PEP BOYS’ STATEMENT IN OPPOSITION TO THE FOREGOING SHAREHOLDER PROPOSAL
The Board of Directors originally adopted our Shareholder Rights Plan in December 1987, renewed and updated
it in December 1997 and amended it further in August 2006 to protect and maximize the value of every
shareholder’s investment in Pep Boys.
The Board of Directors maintains a special committee of independent Directors which annually evaluates our
Shareholder Rights Plan.
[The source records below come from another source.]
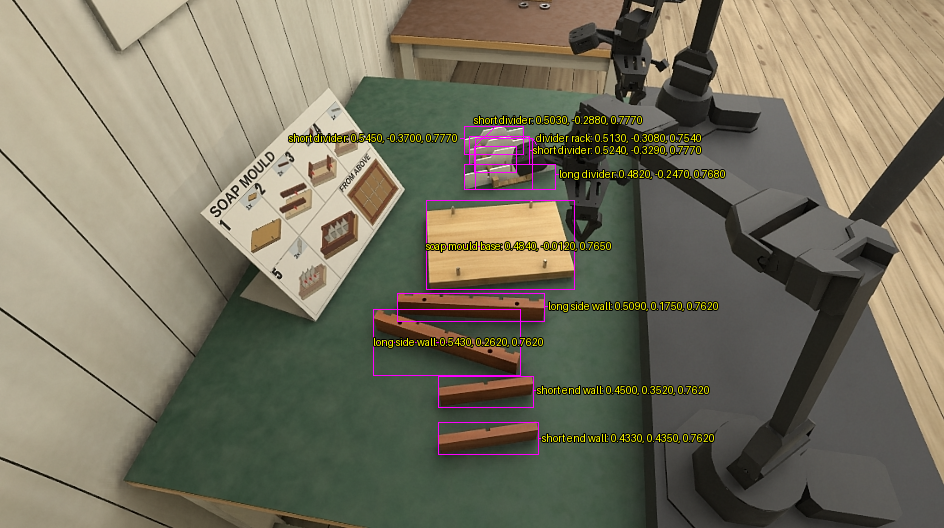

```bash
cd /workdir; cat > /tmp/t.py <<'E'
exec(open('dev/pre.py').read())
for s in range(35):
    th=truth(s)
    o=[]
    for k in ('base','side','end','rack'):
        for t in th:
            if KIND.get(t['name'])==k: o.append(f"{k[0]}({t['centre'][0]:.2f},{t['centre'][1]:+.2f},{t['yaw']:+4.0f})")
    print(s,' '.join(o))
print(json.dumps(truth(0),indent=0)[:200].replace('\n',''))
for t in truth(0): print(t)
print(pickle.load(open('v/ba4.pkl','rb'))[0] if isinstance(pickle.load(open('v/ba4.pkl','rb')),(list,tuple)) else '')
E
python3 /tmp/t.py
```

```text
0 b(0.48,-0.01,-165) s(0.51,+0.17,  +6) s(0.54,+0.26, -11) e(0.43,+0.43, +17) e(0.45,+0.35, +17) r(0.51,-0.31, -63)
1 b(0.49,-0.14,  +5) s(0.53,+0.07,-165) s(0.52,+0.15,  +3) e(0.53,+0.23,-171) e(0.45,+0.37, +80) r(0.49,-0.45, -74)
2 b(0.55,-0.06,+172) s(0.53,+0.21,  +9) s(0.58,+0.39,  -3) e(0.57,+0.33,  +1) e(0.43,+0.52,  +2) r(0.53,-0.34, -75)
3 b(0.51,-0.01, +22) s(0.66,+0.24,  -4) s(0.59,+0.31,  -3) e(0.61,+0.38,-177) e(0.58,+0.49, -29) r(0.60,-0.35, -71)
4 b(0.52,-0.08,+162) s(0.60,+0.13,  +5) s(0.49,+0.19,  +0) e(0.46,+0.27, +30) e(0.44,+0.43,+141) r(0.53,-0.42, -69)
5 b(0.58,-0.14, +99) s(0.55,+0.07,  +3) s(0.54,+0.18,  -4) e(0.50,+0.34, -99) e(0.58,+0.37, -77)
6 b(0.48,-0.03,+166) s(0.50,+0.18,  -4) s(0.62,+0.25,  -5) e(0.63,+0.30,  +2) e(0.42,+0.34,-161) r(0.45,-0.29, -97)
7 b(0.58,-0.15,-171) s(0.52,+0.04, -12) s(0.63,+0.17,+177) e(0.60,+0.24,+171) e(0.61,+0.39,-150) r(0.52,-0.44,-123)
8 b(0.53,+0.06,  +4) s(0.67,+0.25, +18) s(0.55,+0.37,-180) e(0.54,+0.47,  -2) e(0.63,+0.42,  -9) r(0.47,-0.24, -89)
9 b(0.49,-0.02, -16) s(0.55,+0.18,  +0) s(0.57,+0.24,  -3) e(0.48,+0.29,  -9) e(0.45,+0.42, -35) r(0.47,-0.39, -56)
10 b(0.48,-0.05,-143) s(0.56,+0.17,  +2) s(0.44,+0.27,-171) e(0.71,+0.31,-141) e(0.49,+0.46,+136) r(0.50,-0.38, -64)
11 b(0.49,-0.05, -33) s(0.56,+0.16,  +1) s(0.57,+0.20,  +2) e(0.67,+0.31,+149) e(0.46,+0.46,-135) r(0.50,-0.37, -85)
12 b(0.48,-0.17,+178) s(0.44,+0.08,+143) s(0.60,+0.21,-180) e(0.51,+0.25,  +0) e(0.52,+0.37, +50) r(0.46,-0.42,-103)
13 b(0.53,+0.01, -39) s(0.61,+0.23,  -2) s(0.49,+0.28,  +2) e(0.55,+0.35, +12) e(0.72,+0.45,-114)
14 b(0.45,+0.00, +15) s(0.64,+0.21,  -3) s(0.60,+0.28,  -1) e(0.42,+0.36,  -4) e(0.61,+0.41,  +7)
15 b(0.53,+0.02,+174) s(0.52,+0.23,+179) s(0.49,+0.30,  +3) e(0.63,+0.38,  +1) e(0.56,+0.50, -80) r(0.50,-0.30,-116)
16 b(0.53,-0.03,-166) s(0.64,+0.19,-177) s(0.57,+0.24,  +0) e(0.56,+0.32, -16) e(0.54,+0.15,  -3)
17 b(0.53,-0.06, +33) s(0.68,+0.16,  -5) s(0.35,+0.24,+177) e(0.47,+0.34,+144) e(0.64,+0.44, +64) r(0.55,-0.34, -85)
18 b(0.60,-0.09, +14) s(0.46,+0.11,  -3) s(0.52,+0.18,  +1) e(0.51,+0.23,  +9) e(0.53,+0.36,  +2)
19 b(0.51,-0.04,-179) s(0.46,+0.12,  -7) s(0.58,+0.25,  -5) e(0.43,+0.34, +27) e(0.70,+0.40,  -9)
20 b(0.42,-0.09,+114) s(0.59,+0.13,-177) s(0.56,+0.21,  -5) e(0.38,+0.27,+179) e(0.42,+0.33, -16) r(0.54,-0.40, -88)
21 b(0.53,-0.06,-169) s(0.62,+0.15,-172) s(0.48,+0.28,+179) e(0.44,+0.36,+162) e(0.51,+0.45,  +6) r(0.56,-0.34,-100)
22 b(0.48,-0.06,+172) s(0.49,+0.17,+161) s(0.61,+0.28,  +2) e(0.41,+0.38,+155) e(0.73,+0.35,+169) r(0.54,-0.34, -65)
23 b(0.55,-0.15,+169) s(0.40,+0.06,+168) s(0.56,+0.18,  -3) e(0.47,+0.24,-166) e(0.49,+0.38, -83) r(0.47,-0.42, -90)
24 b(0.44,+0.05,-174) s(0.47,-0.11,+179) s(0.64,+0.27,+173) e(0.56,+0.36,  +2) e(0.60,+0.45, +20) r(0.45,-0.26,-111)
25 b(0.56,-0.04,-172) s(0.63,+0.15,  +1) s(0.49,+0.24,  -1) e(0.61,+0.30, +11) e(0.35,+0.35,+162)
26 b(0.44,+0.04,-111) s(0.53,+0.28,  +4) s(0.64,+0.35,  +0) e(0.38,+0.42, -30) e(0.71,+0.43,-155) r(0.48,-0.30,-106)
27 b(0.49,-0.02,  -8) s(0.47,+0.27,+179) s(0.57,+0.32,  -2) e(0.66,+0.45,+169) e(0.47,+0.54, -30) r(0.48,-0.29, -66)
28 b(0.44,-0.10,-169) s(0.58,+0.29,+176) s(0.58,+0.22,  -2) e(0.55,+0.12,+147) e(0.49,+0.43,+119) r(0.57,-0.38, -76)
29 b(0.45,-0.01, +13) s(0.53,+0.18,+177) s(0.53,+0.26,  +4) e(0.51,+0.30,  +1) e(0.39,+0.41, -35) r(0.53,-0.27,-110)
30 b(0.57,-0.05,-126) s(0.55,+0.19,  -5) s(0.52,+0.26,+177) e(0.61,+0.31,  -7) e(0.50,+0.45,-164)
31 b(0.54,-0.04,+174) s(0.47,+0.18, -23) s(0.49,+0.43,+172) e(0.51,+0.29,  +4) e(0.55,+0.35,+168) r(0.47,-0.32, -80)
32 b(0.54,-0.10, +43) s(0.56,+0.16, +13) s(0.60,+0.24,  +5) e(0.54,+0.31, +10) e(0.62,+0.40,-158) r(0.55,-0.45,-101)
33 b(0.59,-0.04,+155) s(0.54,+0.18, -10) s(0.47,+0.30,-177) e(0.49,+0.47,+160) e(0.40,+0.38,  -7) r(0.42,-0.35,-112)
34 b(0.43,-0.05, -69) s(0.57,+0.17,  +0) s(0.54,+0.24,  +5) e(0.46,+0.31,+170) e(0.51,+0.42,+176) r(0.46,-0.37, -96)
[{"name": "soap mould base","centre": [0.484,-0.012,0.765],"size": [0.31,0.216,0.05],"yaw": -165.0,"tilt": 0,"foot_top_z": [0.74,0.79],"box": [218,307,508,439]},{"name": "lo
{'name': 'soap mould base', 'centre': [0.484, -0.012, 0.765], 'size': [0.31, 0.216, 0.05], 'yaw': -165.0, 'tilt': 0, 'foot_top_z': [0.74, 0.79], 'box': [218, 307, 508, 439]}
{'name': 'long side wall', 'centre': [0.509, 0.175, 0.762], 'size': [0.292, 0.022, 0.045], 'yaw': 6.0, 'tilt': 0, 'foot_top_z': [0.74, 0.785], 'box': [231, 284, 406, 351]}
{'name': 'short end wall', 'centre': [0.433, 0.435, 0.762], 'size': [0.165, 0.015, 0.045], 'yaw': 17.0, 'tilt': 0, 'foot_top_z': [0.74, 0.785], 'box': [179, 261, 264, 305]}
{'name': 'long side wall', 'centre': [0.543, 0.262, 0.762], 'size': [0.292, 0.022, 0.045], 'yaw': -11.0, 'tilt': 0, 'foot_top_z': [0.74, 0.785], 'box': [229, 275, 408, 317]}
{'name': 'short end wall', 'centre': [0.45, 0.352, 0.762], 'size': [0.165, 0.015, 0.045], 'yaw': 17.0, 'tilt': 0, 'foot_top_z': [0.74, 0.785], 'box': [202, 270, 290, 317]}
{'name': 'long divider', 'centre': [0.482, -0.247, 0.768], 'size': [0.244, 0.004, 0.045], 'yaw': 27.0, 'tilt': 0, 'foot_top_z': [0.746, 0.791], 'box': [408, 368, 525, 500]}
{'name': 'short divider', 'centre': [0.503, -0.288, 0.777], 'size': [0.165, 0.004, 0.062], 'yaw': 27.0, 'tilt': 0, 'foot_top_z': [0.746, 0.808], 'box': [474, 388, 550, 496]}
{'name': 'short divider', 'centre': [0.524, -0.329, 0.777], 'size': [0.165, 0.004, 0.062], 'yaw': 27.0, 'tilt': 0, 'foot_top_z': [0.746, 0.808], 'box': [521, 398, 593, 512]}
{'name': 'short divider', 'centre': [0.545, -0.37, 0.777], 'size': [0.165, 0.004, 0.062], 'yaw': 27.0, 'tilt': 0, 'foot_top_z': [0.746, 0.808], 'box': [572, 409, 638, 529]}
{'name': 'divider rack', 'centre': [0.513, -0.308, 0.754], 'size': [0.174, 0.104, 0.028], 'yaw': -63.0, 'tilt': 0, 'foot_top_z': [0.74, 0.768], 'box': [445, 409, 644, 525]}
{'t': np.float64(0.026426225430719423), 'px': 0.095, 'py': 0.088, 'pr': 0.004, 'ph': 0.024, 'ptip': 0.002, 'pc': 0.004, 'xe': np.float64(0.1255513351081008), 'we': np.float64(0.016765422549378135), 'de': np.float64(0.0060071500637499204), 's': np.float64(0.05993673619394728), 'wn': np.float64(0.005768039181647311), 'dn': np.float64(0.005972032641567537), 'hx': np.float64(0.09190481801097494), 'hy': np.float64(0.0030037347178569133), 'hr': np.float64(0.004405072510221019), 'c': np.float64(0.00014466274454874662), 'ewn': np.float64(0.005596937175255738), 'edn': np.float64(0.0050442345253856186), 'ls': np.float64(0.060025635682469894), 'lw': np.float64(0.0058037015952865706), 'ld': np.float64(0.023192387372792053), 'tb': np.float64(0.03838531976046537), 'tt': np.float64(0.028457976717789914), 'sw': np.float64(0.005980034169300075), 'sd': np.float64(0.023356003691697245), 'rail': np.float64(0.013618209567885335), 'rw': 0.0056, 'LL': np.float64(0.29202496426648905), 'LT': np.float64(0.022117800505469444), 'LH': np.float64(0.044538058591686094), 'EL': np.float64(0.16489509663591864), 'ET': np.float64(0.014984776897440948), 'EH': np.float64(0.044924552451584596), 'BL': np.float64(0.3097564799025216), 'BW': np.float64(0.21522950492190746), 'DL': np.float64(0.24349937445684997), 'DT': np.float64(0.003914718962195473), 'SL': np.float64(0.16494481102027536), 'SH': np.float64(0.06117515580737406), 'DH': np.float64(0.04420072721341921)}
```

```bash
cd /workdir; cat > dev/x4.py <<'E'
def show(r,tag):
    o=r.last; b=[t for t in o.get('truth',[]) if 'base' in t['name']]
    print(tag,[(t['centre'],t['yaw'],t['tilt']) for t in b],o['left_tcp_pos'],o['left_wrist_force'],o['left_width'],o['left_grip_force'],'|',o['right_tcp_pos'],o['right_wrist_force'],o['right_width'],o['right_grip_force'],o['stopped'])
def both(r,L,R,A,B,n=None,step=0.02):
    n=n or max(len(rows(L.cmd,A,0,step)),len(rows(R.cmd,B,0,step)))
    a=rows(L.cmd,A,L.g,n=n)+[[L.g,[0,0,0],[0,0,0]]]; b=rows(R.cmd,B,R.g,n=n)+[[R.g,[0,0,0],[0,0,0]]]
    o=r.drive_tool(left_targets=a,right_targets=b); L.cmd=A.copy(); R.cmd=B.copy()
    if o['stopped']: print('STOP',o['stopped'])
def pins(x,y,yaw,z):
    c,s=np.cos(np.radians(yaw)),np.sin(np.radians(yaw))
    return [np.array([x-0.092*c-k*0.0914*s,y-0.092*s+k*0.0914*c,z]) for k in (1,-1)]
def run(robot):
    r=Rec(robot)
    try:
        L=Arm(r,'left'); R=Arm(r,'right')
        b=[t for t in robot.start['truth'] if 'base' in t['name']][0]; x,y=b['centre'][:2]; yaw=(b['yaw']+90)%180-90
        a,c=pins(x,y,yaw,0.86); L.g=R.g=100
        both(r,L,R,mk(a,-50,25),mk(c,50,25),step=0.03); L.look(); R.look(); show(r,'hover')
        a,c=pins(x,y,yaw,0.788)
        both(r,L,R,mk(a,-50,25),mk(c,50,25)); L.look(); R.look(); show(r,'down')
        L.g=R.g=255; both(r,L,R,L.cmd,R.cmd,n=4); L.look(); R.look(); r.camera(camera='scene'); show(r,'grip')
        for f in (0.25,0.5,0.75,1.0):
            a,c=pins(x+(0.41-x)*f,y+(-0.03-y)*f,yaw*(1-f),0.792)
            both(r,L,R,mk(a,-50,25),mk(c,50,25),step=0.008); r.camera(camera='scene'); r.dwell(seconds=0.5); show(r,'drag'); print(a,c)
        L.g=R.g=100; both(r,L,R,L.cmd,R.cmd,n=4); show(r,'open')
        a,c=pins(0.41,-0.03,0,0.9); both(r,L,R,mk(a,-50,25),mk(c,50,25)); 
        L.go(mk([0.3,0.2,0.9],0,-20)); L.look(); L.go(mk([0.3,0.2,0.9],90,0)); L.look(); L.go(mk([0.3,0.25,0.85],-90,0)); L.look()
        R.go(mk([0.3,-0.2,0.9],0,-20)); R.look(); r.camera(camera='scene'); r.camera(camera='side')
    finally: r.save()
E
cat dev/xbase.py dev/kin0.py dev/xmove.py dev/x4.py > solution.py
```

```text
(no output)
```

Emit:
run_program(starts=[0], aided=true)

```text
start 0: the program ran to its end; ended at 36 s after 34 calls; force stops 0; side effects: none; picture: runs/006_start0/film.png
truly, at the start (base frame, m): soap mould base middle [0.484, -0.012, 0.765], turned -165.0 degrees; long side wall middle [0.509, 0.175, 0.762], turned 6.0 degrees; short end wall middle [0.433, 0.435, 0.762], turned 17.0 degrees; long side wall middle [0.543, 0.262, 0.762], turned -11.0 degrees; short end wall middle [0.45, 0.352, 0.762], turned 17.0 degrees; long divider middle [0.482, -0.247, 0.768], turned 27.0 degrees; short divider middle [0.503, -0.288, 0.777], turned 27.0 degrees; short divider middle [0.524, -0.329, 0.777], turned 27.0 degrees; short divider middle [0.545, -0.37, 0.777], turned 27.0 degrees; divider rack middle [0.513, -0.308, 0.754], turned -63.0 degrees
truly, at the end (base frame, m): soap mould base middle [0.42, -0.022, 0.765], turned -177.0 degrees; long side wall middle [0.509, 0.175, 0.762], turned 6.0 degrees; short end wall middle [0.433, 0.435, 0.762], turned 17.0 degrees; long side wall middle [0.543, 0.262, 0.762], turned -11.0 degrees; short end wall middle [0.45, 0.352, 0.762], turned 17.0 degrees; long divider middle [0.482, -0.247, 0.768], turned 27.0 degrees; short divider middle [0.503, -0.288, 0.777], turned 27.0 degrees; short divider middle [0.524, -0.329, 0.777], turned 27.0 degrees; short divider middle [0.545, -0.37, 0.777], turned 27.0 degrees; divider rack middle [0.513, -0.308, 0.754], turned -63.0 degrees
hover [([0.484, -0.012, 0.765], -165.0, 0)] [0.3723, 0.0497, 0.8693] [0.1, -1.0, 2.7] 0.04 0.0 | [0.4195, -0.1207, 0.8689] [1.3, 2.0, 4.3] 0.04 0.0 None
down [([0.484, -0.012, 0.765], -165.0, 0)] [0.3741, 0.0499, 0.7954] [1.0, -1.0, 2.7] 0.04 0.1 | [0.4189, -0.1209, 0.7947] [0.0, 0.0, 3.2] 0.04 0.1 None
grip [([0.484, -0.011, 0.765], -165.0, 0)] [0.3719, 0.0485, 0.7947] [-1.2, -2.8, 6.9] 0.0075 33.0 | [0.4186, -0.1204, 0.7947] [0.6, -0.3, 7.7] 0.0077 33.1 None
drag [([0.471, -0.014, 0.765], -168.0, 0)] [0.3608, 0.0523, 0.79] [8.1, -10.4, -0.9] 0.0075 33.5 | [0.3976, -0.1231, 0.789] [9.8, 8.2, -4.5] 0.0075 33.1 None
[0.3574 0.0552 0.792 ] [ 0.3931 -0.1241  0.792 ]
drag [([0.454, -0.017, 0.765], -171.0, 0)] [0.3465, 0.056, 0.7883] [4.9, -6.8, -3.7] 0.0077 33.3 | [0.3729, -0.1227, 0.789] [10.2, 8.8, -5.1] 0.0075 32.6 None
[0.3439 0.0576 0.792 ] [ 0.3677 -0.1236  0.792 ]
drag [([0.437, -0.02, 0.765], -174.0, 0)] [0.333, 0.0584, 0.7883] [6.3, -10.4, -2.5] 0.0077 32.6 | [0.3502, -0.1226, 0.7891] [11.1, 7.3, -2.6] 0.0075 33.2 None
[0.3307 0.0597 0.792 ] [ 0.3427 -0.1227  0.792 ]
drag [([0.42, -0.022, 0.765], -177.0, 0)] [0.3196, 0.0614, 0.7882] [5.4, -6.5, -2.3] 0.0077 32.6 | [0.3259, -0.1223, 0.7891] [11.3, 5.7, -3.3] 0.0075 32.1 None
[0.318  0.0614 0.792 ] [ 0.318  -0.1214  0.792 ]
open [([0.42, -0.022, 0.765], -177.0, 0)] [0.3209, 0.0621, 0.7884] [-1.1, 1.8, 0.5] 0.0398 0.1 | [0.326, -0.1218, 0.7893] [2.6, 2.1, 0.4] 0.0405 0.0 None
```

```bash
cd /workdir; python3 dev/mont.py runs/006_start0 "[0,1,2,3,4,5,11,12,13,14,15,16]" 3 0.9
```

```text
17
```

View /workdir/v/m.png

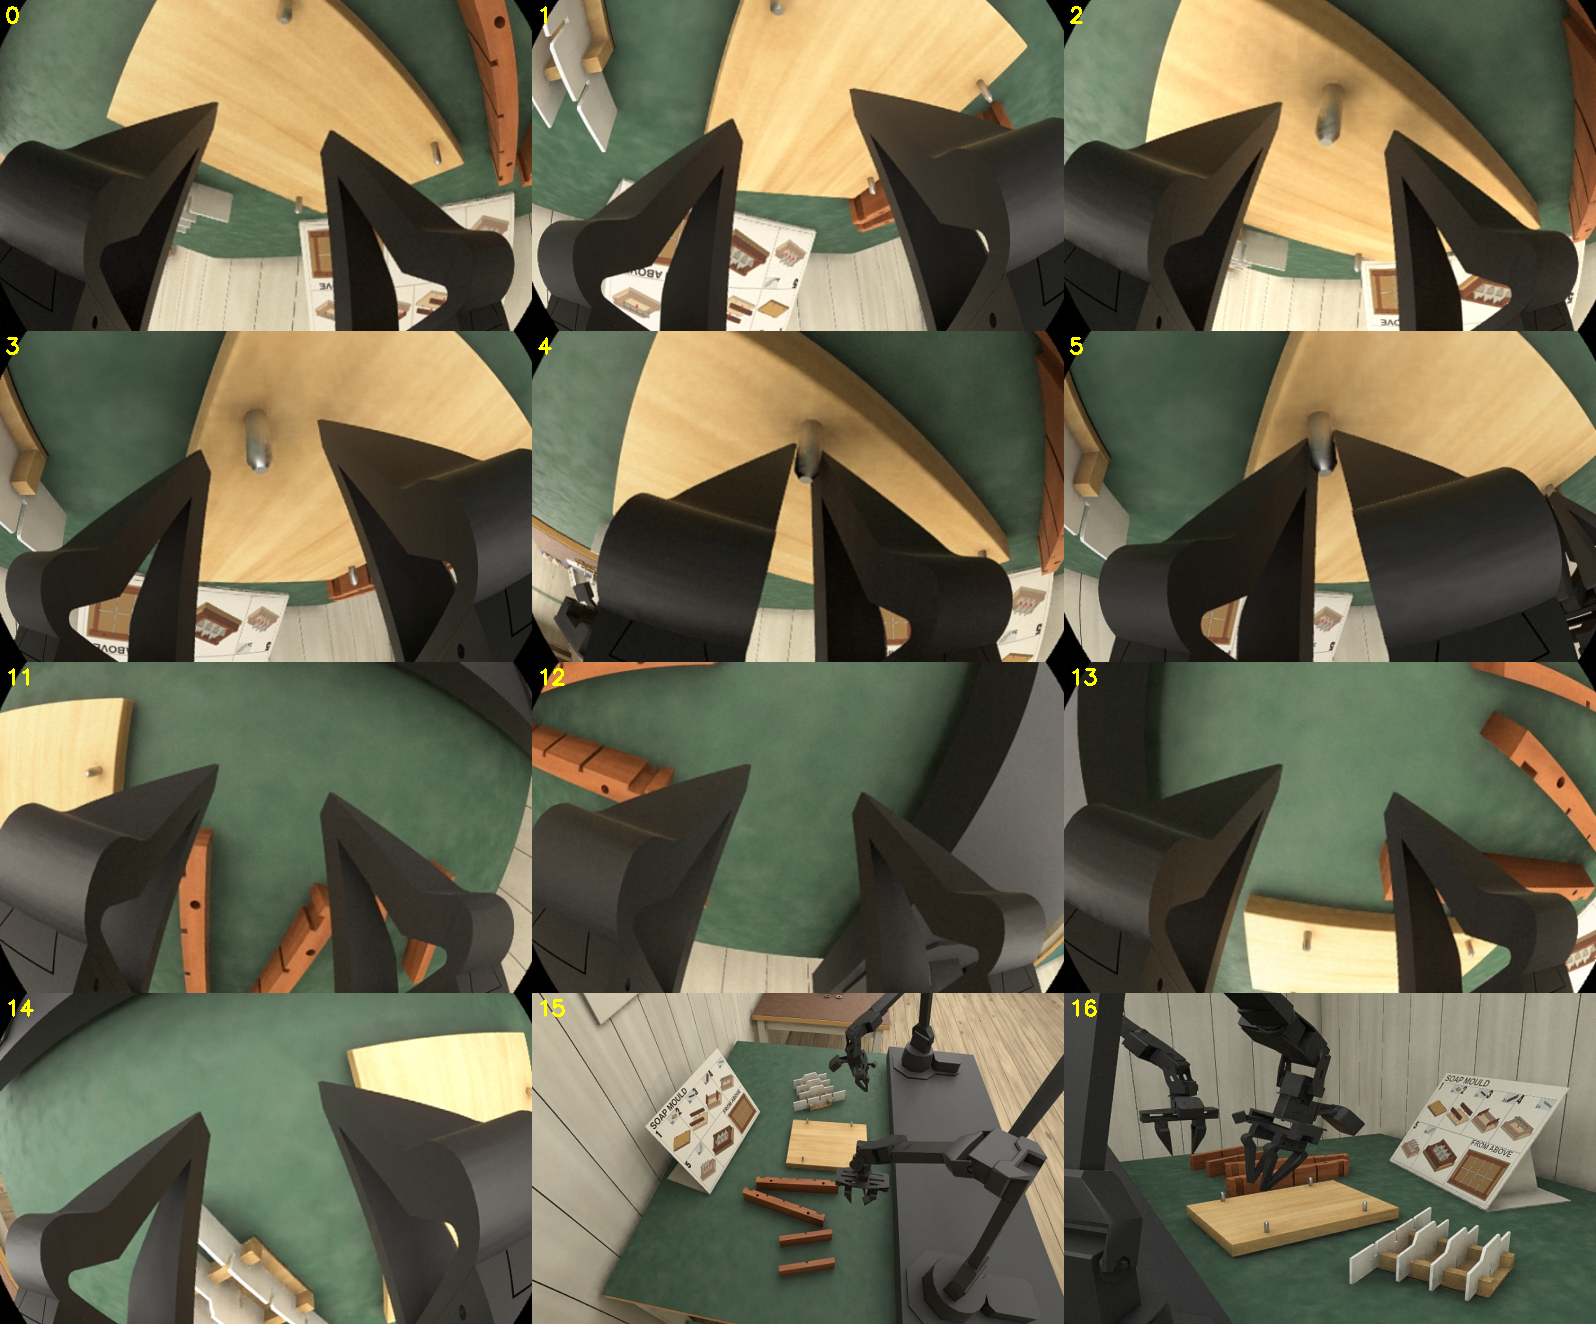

To assist in its evaluation, the Committee consults with outside counsel and our primary
investment bankers and makes recommendations to the full Board concerning the maintenance, amendment or
redemption of the Shareholder Rights Plan.
Following this year’s evaluation and recognizing that the shareholders have previously voted in favor of the
recommendation that Pep Boys should not maintain our current Shareholder Rights Plan, the Board of Directors has
determined to allow the Shareholder Rights Plan to expire, in accordance with its terms, on December 31, 2007.
By allowing the Shareholder Rights Plan to expire in due course, rather than immediately redeeming the plan
(which would serve to extinguish the plan only a few months earlier than its scheduled expiration), the Company
will avoid the redemption expense of approximately $500,000.
ACCORDINGLY, THE BOARD OF DIRECTORS RECOMMENDS A VOTE
“AGAINST”
THE FOREGOING SHAREHOLDER PROPOSAL
SECTION 16(a) BENEFICIAL OWNERSHIP REPORTING COMPLIANCE
Section 16(a) of the Securities Exchange Act of 1934 requires our directors, executive officers and 10% Holders
to file initial reports of ownership and reports of changes in ownership of Pep Boys Stock. Based solely upon a
review of copies of such reports, we believe that during fiscal 2006, our directors, executive officers and 10%
Holders complied with all applicable Section 16(a) filing requirements.